Разговор не состоялся.
Или, напротив, превзошел все ожидания...
Глава 39
Командировка в часть, потерявшую в ходе передислокации треть своего самоходного тяжелого вооружения, была не последней. Полковник Трофимов вообще был неусидчивым человеком. С юности, когда приходилось передвигаться все больше по тылам условного противника, по оврагам-буеракам, чем по штабным коридорам. И «обмениваться мнениями» не с вышестоящим начальством, а с контрразведчиками противной стороны, которые хоть и были свои, но по морде били как чужие. Именно там полковник выработал свое отношение к делу. Именно там понял, что если хочешь в этой жизни чего-то добиться, то надо обладать бульдожьей хваткой. Вцепляться и держать, хоть бы даже десны кровоточили.
Держать!
Иначе какой из тебя, к дьяволу, разведчик? Какой следователь? Каша манная с малиновым сиропом.
В это вновь подвернувшееся дело полковник вцепился всеми тридцатью двумя. Сомкнул зубы раз и уже не отрывался. И вгрызался все глубже.
Еще одна часть, где тоже списывали технику. И, похоже, тоже не без корыстного умысла. Потому что далеко не всю довезли до мартена. Кое-какую растеряли по дороге.
При этом во время случившихся многочисленных задушевных бесед с личным составом части все рассказывали разное.
Солдаты срочной службы — одно.
Дембеля — чуть другое.
Средние офицеры — третье.
Старшие офицеры — четвертое.
Командиры — не вмещающееся ни в какие рамки пятое.
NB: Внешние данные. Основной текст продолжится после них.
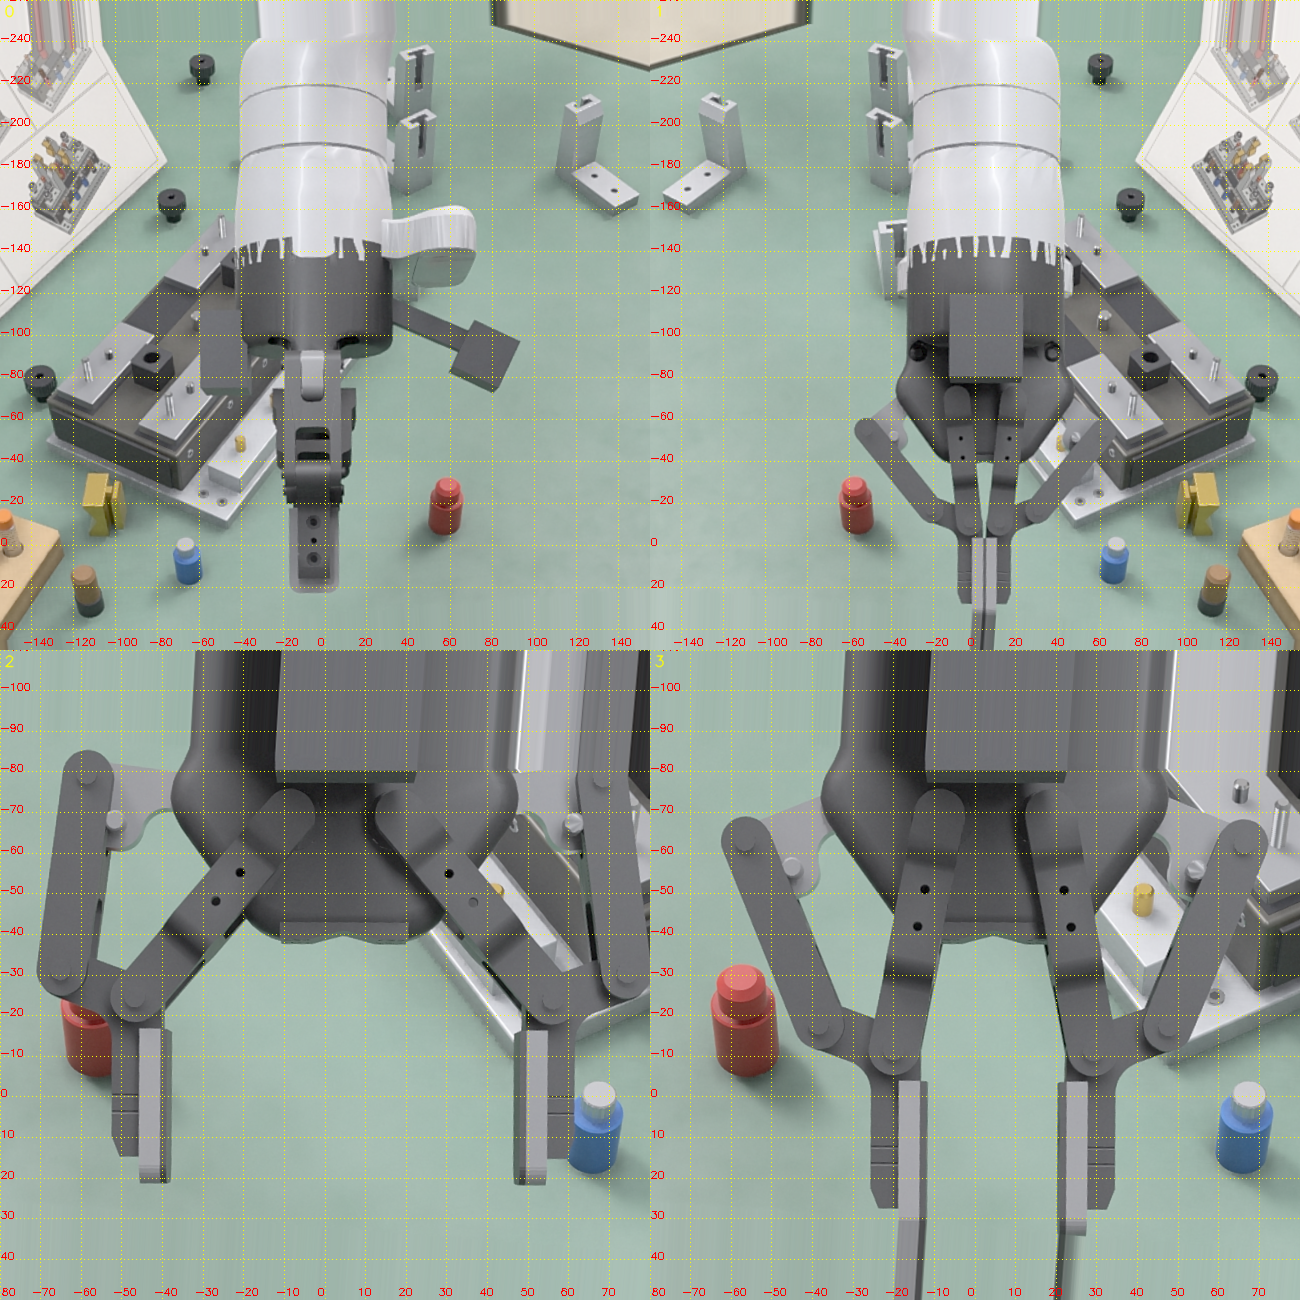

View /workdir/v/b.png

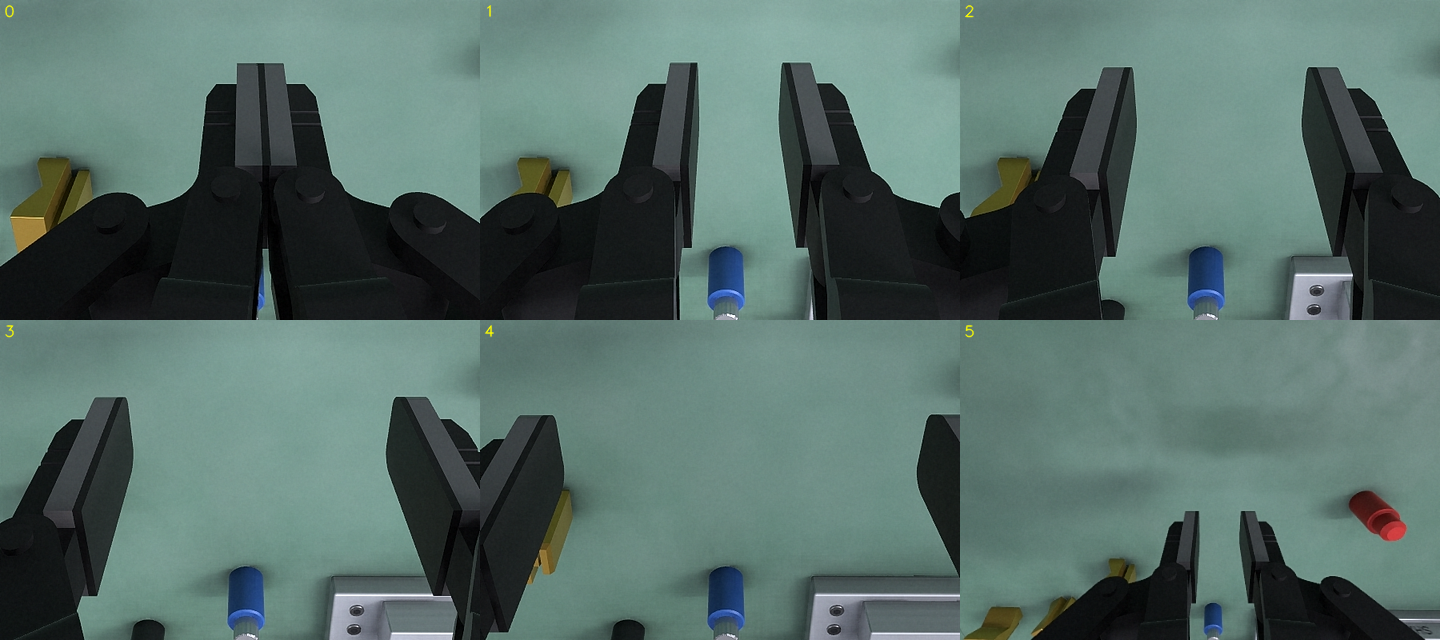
Хищение с целью последующей продажи крупнотоннажного самоходного военного имущества относится к преступлениям, которые сокрыть так, чтобы не найти никаких концов, — невозможно. Это не кошелек у зазевавшейся гражданки умыкнуть. Не машину угнать. Технику надо подготовить к реализации, заправить, снабдить боекомплектом, выгнать из боксов, погрузить на трейлеры, довезти, разгрузить... И на каждом этапе задействуются люди. А они имеют языки и свое мнение в отношении операции, в которой принимают участие. И свое мнение в отношении оплаты их услуг.
Отсюда всегда находятся недовольные и обиженные, они охотно и не без злорадства рассказывают о Подробностях противозаконной сделки, на которые и опирается следствие. В особенности неофициальное следствие, которому важно не столько виновных наказать, сколько истину установить.
Именно поэтому в добровольных помощниках полковник недостатка не испытывал.
— Да, точно, грузили. Мне еще странным показалось, чего это мы, отправляя танки на переплавку, а полные баки горючки заливаем... Кто приказал? Начштаба приказал...
— И главное дело, заставили тот металлолом драить и красить. Ну за каким его красить? Если все равно в печь?.. Кто? Известно кто — помощник командира...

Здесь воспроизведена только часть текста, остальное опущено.